SAN FRANCISCO (AP) — A state lawmaker on Wednesday demanded an extensive review of the California Public Utilities Commission to determine whether regulators’ lax oversight enabled neglect at Pacific Gas & Electric that triggered catastrophic wildfires, a messy bankruptcy and exasperating blackouts.
The request by Assemblyman Adam Gray could turn up the heat on the commission as it prepares to play a key role in determining PG&E’s future.
The nation’s largest utility has submitted a rehabilitation plan that must be approved by the commission and a federal bankruptcy judge by June 30 to qualify for coverage from a special fund state lawmakers created to help insulate California utilities from massive losses if their power lines ignite more devastating fires.
PG&E landed in bankruptcy nearly a year ago after a series of wildfires blamed on the utility in 2017 and 2018 killed nearly 130 people and destroyed nearly 28,000 homes, raising the specter that it might be asked to pay more than $50 billion in claimed losses.
Gray, a Democrat from Merced, thinks it’s time for his fellow lawmakers to assign the state auditor to dig deeper into the commission and analyze “what went wrong” at an agency that can sometimes seem arcane to the millions of Californians who depend on it to set the prices they pay for electricity and natural gas.
PG&E deserves plenty of blame for neglecting to upgrade its power system during the past decade as climate change increased wildfire risks, but “government incompetence is also part of the story,” Gray said in a statement. He asserted the commission “knew about the decaying and outdated condition of PG&E’s infrastructure, yet they failed to act.”
The commission did not immediately respond to requests for comment.
Things have gotten so bad that PG&E now resorts to deliberately turning off power in some areas in hot, dry and windy conditions to reduce the chances of causing even more fires, a tactic it used eight times in 2019, affecting as many as 2 million people at some points and keeping the electricity off for several days in parts of its sprawling service territory.
The commission is conducting an investigation into how the utility handled those power shutoffs, a practice management expects to rely upon for at least several more years each summer and autumn.
In a related matter, PG&E reported to a federal judge Wednesday it failed to meet several commitments outlined in a fire-prevention plan that was approved by the commission last year.
The plan called for strengthening tree-trimming efforts and power line inspections, among other things. In the report, PG&E said it completed 46 of 53 specific commitments in the plan.
A consumer watchdog said he was concerned PG&E wasn’t able to achieve what he described as crucial public safety goals.
The court filing demonstrates “a greater need” for the commission to “have its own inspectors in the field to be able to verify that this work is being done,” Mark Toney, executive director of The Utility Reform Network told The San Francisco Chronicle.

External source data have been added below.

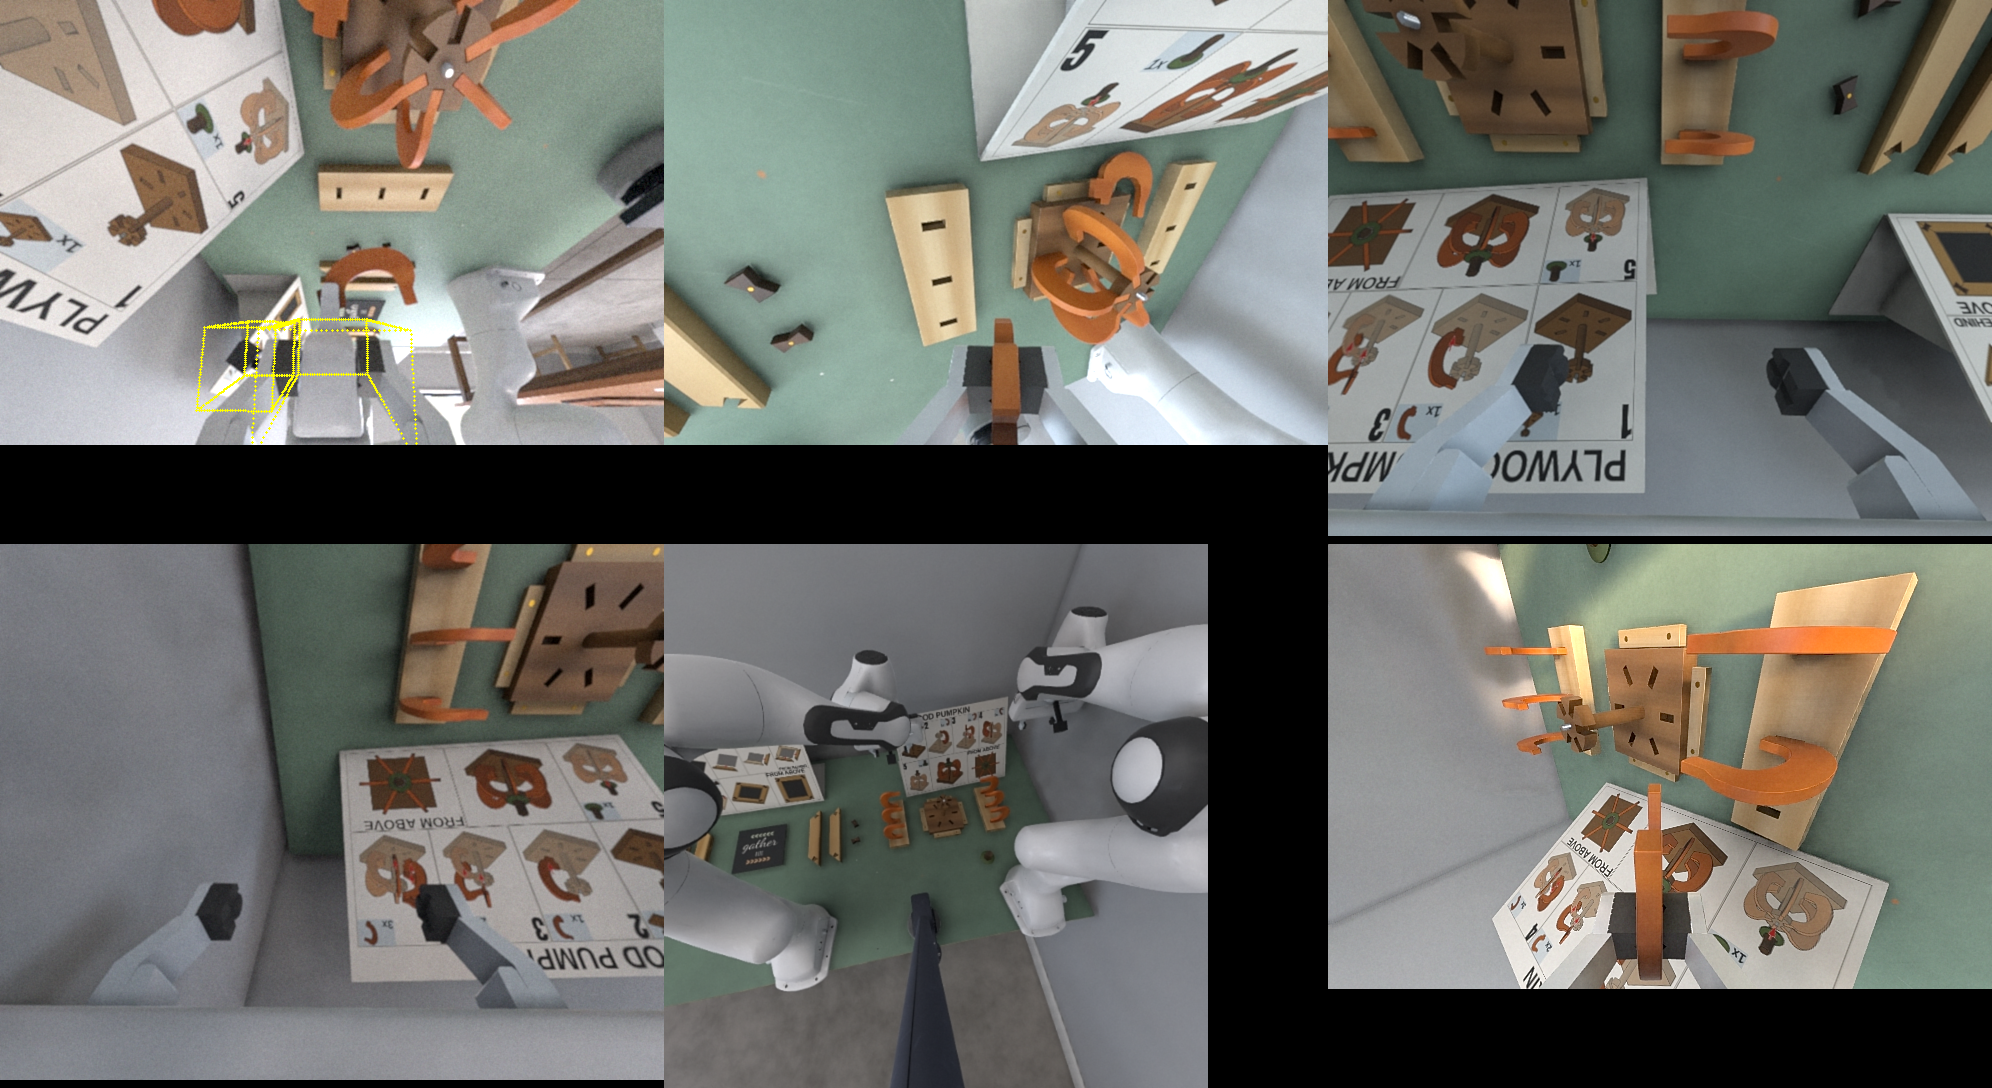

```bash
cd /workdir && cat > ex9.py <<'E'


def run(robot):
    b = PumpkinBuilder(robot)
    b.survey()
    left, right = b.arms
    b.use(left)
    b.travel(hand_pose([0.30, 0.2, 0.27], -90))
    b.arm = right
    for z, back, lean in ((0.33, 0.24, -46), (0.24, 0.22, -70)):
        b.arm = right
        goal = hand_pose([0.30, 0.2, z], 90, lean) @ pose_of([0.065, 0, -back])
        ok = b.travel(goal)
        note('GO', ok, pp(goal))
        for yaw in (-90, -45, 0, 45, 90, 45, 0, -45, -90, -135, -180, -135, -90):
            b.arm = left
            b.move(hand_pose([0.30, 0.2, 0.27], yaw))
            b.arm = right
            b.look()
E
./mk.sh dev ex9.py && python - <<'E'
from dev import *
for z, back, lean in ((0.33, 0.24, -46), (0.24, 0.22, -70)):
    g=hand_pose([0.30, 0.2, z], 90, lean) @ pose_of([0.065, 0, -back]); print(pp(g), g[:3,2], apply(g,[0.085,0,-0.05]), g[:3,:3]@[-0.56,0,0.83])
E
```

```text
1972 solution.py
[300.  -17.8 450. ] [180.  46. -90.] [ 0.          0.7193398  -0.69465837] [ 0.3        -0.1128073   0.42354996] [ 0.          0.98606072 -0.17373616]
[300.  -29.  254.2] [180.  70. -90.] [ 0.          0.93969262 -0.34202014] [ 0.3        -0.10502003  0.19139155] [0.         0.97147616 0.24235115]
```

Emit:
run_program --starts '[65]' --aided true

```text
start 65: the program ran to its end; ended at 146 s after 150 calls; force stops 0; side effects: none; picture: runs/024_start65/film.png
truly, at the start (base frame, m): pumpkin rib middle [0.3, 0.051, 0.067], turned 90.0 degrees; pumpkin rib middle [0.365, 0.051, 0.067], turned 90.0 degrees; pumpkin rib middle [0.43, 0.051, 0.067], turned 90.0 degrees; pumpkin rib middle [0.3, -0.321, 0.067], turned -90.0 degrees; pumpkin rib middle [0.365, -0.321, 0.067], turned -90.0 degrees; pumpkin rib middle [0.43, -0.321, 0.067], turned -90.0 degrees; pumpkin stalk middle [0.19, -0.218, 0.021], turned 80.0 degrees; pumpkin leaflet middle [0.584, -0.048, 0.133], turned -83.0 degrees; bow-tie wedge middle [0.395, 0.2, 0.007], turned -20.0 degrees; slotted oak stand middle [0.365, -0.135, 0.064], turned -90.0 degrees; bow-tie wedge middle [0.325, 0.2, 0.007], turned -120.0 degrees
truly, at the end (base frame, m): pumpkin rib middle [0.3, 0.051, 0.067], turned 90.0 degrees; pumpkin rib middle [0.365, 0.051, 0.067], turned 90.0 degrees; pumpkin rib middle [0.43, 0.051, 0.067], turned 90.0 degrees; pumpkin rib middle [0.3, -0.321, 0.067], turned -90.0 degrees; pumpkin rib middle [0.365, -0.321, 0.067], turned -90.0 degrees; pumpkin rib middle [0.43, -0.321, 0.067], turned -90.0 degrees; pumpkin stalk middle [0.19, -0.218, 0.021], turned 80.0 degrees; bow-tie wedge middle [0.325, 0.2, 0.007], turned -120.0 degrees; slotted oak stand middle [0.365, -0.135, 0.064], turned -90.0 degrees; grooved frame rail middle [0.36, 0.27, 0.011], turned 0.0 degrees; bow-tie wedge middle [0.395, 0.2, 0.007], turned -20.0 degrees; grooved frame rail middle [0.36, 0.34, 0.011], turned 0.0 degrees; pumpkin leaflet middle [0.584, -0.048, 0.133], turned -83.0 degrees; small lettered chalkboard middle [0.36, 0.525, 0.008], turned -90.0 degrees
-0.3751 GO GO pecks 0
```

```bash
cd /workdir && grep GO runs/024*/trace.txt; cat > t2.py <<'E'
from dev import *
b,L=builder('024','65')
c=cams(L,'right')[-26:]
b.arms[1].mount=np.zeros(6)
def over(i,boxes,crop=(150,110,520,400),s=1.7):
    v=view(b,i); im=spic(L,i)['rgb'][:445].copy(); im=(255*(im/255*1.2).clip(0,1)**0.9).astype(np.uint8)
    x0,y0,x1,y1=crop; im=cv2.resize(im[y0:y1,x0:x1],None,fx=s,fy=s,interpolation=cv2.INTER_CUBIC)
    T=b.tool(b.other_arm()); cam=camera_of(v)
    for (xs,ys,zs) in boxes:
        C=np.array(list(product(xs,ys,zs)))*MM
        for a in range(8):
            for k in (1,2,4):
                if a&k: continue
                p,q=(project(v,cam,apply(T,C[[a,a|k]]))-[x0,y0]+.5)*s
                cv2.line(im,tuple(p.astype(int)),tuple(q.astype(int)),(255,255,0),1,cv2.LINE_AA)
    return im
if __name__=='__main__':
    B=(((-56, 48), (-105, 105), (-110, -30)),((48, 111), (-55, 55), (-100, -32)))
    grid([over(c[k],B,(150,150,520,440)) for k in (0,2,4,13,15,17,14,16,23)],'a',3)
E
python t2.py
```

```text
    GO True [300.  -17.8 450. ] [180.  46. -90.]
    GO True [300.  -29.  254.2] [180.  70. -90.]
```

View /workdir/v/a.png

It isn’t the first time the commission has been accused of falling down on the job and contributing to the problems facing PG&E. But the findings of a state audit could prod state lawmakers to propose drastic reforms of the century-old agency.
Perceived shortcomings at the commission have already prompted three different governors to overhaul the regulator since PG&E first sought bankruptcy protection from 2001 to 2004. Last summer, California Gov. Gavin Newsom appointed a new commission president, Marybel Batjer, a former casino executive before she served as an operations administrator in state government.
PG&E got out of bankruptcy the first time after working out a plan, much of it in secret, with the commission president at that time, Michael Peevey, a former executive at another utility. That deal was widely criticized by consumer advocates, who called it an unmerited $7.2 billion bailout that required PG&E’s customers to pay higher electricity rates.
The decision on whether to open a commission probe will now fall to the Joint Legislative Audit Committee. The 14-member committee is evenly split between the Assembly and Senate, but consists of nine Democrats and five Republicans. Democrats have a supermajority in both houses.. The five Republican members are outnumbered by the nine Democrats. The committee is expected to consider Gray’s request on Feb. 19.